According to Milton Friedman, part of the problem with public housing is that it’s run by the government. He argues that this program is poorly designed and causes harm without alleviating poverty.
Read more about the problem with public housing and Milton Friedman’s ideas.
The Problem With Public Housing
Public housing programs are designed to alleviate the shortage of housing and ensure that everyone has a roof over their head. In the United States, federal housing programs destroyed existing housing units in urban areas to make room for new, government-subsidized housing projects.
This was counter-productive. The poor design of this program resulted in a net decrease in the supply of available housing units, because local special interest groups demanded that slums be cleared and that new government housing be set up in its place.
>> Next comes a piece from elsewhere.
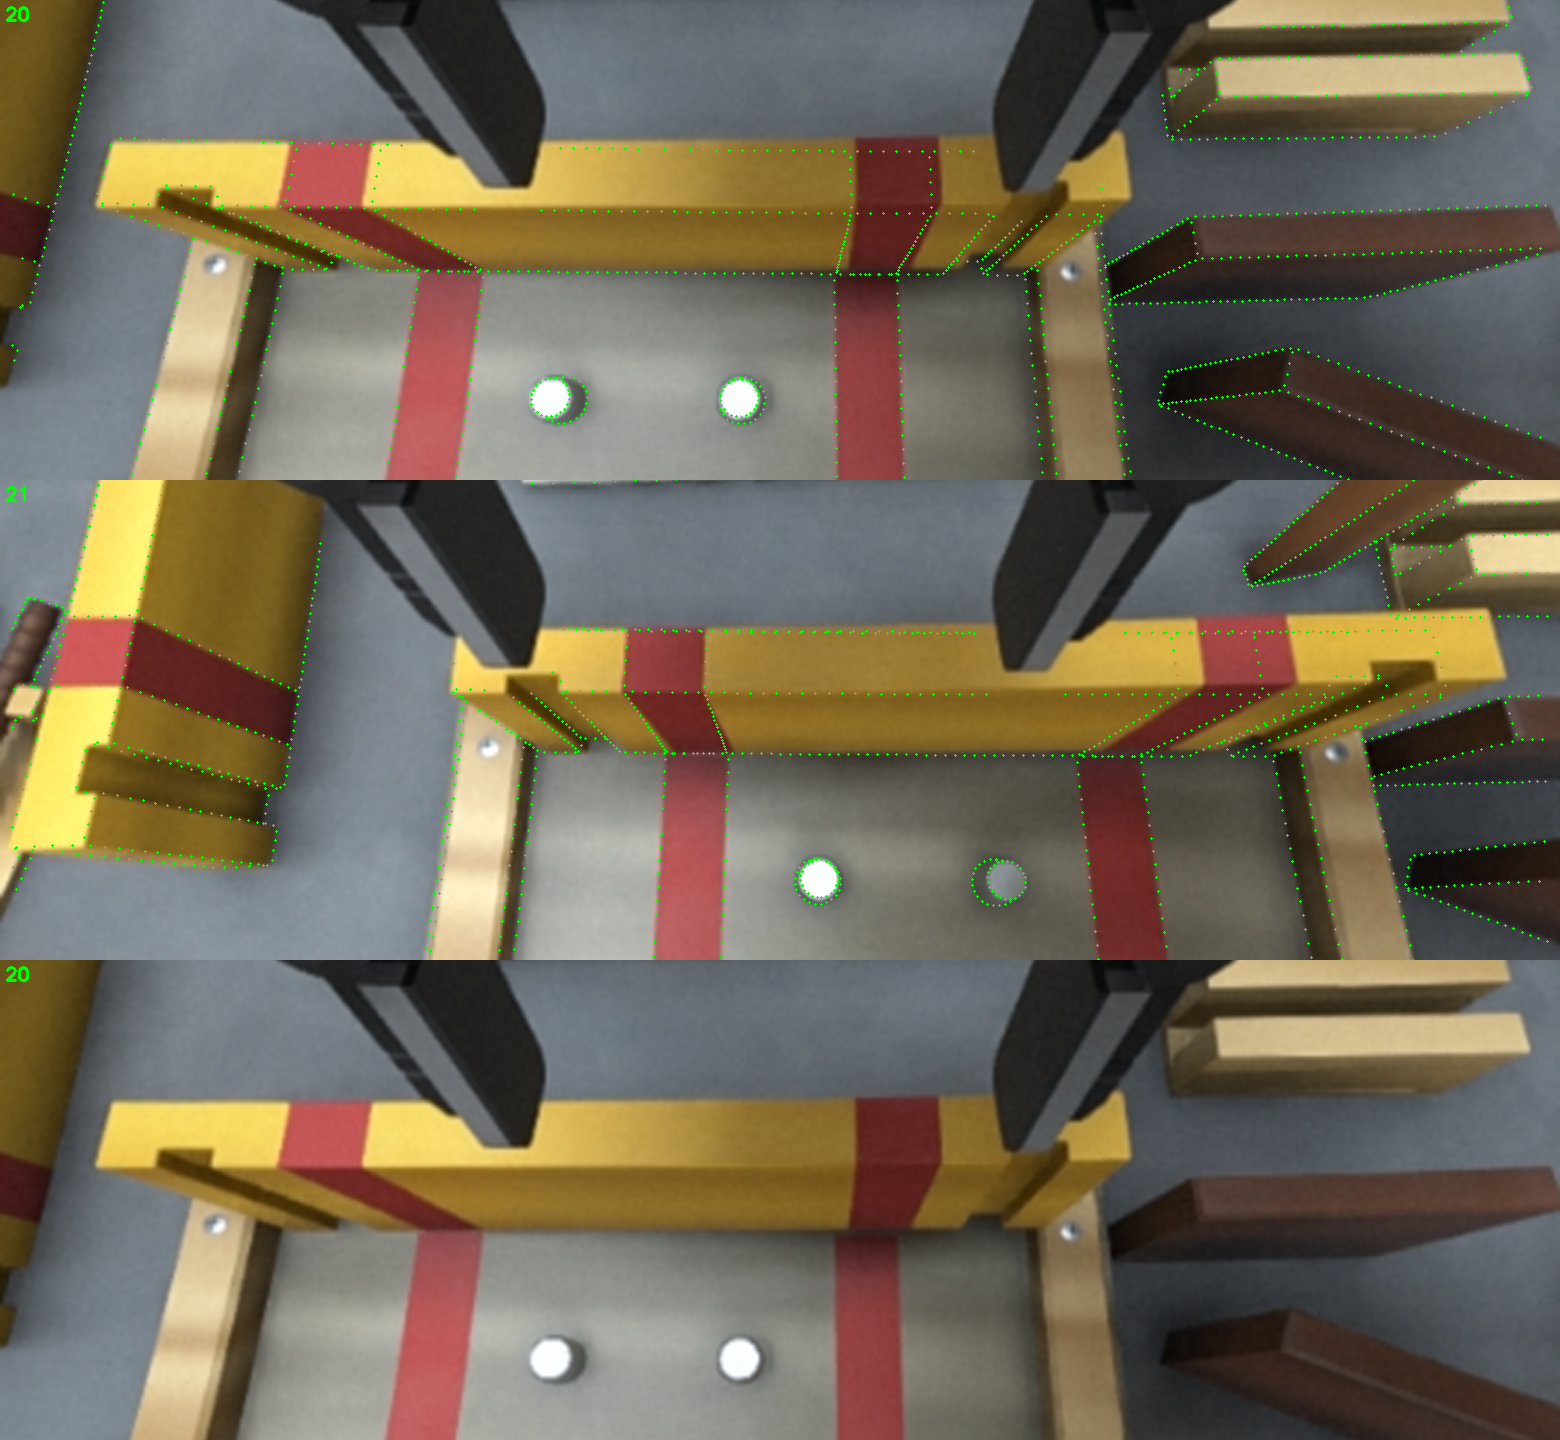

Unfortunately, this sort of special-interest lobbying is central to how federal programs of this type work, as they inevitably come to serve the few at everyone else’s expense, which, according to Milton Friedman, is the problem with public housing.
With the public-housing program, this created a situation where more people had to crowd into fewer and fewer housing units, decreasing the standard of living for the occupants of these projects and taking a severe toll on the emotional development of children living there.
By concentrating housing projects in certain geographic areas of cities, federal housing policy created pockets of poverty. This, in turn, destroyed the tax base of these communities, leading to lower-quality schools and fewer economic opportunities to escape neighborhood poverty.
If the government wishes to alleviate housing insecurity, it would be better (and more in accordance with economic freedom) to give families direct cash grants to buy or rent homes in the neighborhoods of their choice.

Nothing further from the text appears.